Wednesday, May 19, 2010
C.A.: Officer Not Liable for Failing to Call Medical Help
By SHERRI M. OKAMOTO, Staff Writer
This district’s Court of Appeal yesterday ruled that a California Highway Patrol officer who responded to the scene of a single-car collision was not liable for failing to summon medical assistance to treat a passenger later rendered paraplegic by spinal injuries she sustained in the crash.
Div. Six held that nothing Officer Frank Lewis did after arriving at the accident scene placed Melissa Camp in harm’s way, and he therefore owed her no duty of care.
Camp and two others were passengers in a car driven by Ryan Funk on a country road near Santa Maria. The car went off the road after Funk misjudged a bend, hit an embankment and rolled completely over before coming to rest upright in a dirt field. Funk called 911 but assured the dispatcher that “Everyone’s OK.”
CHP officers responded to the accident, where they encountered Funk walking around near the road and Camp lying on the ground near the car. The other two passengers were seated in the car.
None of the passengers said they saw Camp get out of the car or remembered assisting her. Although the testimony regarding the position of Camp’s body, her level of responsiveness and her ability to move varied among the witnesses, it was undisputed that Lewis asked the group multiple times whether anyone was hurt or wanted an ambulance called, and members of the group consistently said no.
A friend later arrived to take Camp and the two passengers home, and the passengers claimed Lewis ordered them to leave. One passenger testified that he carried Camp to the friend’s car because she was unable to stand or walk, but he did not inform Lewis and did not ask for medical personnel to be called.
Funk, whose blood alcohol level was measured at 0.15, was arrested for misdemeanor driving under the influence.

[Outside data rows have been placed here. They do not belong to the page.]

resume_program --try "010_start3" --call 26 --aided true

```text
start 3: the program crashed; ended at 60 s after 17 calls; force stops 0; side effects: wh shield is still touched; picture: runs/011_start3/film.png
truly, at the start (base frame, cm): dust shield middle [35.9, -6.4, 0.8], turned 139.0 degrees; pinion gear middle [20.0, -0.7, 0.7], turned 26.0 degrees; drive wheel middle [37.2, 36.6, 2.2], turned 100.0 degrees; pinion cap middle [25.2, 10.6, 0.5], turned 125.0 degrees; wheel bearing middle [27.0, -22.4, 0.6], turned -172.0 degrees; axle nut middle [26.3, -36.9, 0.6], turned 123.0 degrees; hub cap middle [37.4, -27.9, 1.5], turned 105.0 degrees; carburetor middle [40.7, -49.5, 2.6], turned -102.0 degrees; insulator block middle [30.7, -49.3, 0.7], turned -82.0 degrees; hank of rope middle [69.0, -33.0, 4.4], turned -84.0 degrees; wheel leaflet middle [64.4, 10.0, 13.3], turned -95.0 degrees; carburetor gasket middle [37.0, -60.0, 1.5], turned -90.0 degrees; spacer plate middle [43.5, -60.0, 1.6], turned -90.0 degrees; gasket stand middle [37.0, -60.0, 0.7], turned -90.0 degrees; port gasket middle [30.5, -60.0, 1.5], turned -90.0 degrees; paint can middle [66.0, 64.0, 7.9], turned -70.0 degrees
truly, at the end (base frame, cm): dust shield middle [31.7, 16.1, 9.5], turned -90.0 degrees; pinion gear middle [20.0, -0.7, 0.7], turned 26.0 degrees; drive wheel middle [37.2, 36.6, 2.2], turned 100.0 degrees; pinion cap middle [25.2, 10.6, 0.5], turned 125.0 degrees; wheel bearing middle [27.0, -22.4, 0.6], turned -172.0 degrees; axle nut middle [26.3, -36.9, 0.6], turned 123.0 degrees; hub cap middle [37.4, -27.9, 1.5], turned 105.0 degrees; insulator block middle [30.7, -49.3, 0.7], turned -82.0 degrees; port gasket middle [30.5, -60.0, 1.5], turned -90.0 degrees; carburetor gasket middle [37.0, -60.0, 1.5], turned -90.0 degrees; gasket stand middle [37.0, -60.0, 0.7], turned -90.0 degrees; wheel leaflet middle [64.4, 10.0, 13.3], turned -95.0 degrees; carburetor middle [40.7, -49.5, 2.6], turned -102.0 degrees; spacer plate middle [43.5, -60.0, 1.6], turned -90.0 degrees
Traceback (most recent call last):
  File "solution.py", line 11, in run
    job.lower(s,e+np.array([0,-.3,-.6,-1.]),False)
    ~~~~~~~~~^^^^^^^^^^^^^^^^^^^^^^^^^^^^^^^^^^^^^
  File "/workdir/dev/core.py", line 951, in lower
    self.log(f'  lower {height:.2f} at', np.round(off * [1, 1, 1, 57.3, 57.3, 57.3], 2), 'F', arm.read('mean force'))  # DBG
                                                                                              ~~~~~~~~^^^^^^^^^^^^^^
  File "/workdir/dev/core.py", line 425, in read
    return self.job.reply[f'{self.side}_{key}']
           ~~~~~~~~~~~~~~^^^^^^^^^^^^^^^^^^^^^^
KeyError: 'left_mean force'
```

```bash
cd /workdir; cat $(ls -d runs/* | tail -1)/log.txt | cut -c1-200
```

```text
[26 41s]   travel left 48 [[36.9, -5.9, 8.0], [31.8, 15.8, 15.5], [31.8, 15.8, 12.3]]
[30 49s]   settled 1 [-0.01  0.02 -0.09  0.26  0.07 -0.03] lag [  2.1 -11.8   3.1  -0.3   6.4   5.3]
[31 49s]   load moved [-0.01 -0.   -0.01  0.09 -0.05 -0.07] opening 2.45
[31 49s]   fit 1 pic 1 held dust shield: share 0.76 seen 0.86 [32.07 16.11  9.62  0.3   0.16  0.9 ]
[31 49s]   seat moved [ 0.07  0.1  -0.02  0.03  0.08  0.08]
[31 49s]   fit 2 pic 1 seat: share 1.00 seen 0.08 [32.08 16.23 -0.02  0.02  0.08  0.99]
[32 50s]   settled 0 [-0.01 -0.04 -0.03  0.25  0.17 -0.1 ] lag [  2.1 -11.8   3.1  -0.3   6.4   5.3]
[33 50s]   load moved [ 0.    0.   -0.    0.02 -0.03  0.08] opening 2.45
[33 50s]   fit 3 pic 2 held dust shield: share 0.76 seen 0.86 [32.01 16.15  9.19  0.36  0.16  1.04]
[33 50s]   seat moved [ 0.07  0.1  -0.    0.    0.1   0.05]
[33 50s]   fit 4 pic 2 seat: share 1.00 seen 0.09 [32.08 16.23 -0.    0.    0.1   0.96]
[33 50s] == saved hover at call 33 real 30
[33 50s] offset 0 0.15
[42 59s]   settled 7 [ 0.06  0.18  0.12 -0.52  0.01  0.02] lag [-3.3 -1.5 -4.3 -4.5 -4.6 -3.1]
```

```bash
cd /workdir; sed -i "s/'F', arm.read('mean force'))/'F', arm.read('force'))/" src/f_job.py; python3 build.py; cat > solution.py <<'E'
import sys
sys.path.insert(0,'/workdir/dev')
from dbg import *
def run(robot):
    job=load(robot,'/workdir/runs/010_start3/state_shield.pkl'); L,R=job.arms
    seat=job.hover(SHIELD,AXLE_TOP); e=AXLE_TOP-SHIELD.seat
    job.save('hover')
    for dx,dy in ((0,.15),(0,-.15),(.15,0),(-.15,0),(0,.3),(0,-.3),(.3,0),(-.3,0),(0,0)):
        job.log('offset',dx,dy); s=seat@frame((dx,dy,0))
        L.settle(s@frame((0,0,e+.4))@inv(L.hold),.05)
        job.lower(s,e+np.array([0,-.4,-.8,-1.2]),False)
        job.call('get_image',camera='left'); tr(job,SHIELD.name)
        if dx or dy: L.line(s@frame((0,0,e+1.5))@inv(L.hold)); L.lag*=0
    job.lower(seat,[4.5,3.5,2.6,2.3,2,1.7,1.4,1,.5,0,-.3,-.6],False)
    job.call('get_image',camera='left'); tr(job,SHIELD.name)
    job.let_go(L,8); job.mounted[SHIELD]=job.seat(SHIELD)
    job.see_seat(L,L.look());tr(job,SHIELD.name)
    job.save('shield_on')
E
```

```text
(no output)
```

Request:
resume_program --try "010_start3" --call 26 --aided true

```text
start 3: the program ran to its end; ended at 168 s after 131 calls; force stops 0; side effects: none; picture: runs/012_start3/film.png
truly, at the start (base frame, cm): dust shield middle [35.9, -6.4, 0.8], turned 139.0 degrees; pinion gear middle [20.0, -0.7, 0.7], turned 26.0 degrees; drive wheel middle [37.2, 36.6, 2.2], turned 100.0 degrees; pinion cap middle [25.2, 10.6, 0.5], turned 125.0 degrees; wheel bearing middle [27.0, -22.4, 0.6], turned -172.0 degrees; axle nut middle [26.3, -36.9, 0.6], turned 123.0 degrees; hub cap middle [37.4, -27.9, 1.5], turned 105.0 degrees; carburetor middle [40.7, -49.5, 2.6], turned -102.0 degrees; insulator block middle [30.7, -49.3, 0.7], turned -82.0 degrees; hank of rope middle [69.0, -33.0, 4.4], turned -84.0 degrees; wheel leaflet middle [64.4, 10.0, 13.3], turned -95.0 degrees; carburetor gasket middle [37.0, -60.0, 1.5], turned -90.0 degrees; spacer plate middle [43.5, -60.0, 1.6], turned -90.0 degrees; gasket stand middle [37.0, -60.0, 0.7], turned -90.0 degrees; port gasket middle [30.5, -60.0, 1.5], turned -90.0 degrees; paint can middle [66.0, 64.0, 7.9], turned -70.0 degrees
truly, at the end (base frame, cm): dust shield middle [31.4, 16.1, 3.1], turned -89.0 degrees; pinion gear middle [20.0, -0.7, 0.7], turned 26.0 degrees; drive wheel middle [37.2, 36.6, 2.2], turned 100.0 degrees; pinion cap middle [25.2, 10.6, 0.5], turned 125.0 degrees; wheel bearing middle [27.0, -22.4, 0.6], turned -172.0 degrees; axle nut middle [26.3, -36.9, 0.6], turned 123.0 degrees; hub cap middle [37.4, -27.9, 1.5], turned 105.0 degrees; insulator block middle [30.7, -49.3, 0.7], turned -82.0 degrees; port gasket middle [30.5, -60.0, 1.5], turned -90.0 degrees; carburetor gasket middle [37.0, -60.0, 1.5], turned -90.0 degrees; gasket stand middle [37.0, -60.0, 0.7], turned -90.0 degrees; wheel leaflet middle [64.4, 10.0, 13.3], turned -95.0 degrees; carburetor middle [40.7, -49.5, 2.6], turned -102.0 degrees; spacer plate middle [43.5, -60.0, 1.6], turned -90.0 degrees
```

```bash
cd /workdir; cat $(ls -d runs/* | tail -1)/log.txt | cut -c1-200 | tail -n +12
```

Within a few hours of the crash, Camp was hospitalized and it was determined that she sustained a highly unstable burst fracture of the 11th thoracic vertebra, with the immediate loss of all three columns of bone support that protect the spinal cord.
She sued the State of California and Lewis on the theory that her injuries and resultant paraplegia were caused by Lewis’ negligence.
At trial before Santa Barbara Superior Court Judge Timothy J. Staffel, a jury found Lewis negligent in ordering the passengers to leave the scene, a substantial factor in aggravating the injuries Camp sustained. The jury further found that Lewis had unreasonably concluded Camp was not injured, increasing her risk of harm.
The jury awarded Camp almost $2.7 million in damages, apportioning negligence between Lewis, Camp, Funk and the passenger who carried Camp away from the scene.
The state and Lewis both sought judgment notwithstanding the verdict and moved for a new trial, but Staffel denied both motions. He determined that Lewis voluntarily assumed a duty of care toward Camp when he began to “manage” the accident scene “for the benefit of the general public and the safety of those present,” and when Lewis ordered the passengers to go home.
“Taking control of the scene in this context, and issuing an ‘order to leave’ under the color of authority gave rise to an increased expectation of reliance by the plaintiff on Officer Lewis’ scene management and placed plaintiff in peril, increasing the risk of harm in a reasonably foreseeable manner,” Staffel said.
But Justice Kenneth R. Yegan, writing on appeal, explained that Staffel erred as a matter of law in finding a duty of care had arisen.
As Lewis did not move Camp or order her to be moved, Yegan posited, “[a]t most, the evidence demonstrates that Lewis relied on Camp’s statements and that he did nothing to alter her position, literally or figuratively.”
Yegan added that Lewis could not force Camp to consent to medical treatment and did nothing wrong with honoring Camp’s request that an ambulance not be called.
As for the possibility of liability arising from the officer’s order that the group disperse, Yegan concluded, “there was no alternative” since “[n]o one was going to spend the night in the field.”
He reasoned that since the group had already arranged for a ride home, Camp was going to depart the scene either on her own power or with the aid of her companions, and that Lewis’ order to do so could not have been the cause of the passenger’s decision to carry her away.
Justice Paul H. Coffee and Steven Z. Perren joined Yegan in his decision.
Attorneys on appeal were Deputy Attorney General Barbara A. Noble and Thomas G. Stolpman and Donna Silver of Stolpman, Krissman, Elber & Silver.
The case is Camp v. State of California, 10 S.O.S. 2620.